玄宗长叹一声道:“朕怎么到了今日这个地步?朕做错了什么?朕的京城沦为叛贼之手,朕的江山支离破碎,朕的爱妃也死了,短短的几个月时间,事情怎么就变成这样了?是朕这个皇帝当的不合格么?朕即位以来,大唐民生安定,国力雄厚,万邦来朝,朕不敢自比尧舜,但也不至于成为亡国之君吧?王源,你告诉,朕到底做错了什么?”
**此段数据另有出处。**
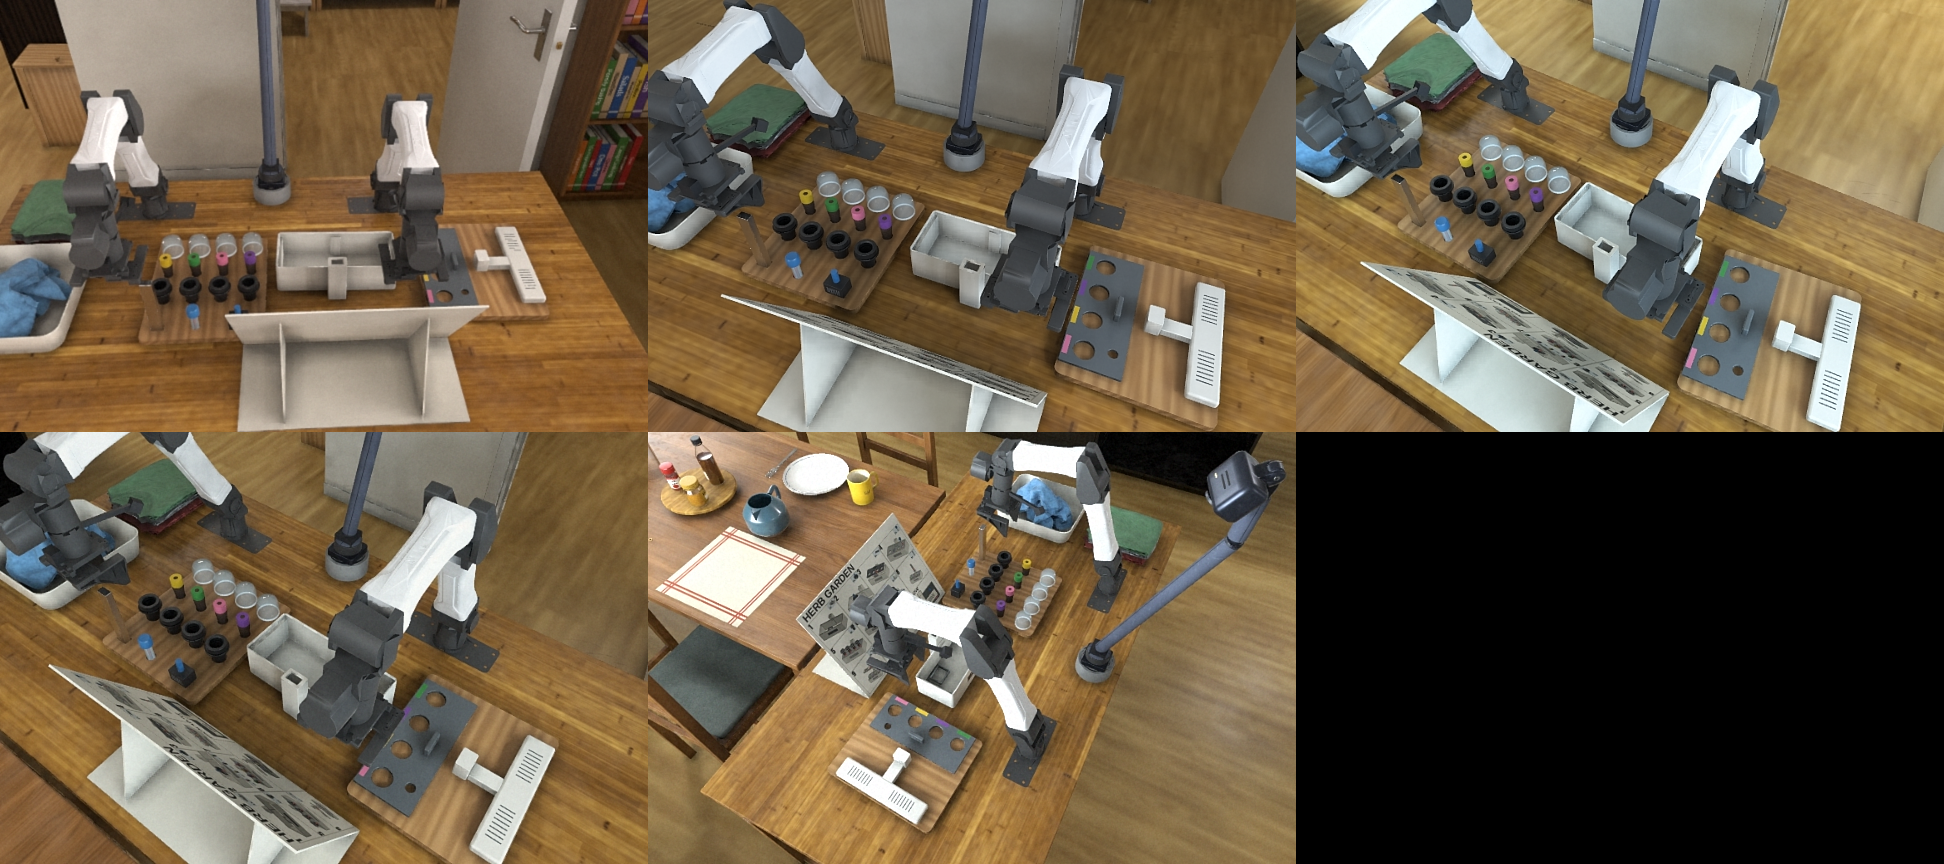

王源皱眉沉吟半晌道:“陛下,臣无法回答你,也许某天臣会好好想一想这个问题,给陛下一个答案,但不是现在。臣现在没有精力去考虑这个问题,臣现在要做的事情很多。”
玄宗叹道:“是啊,这个问题恐怕谁也无法回答朕了,朕怕是到死都不明白了。”
王源心道:我知道原因,但我不能告诉你。
“陛下莫要介怀,大局虽已糜烂,但还不至于大厦将倾。陛下要保重身子,臣护送陛下去成都,那里当是安全之地。天下臣民得知陛下无恙,也会放下心来。朝臣百姓也会追随而来。”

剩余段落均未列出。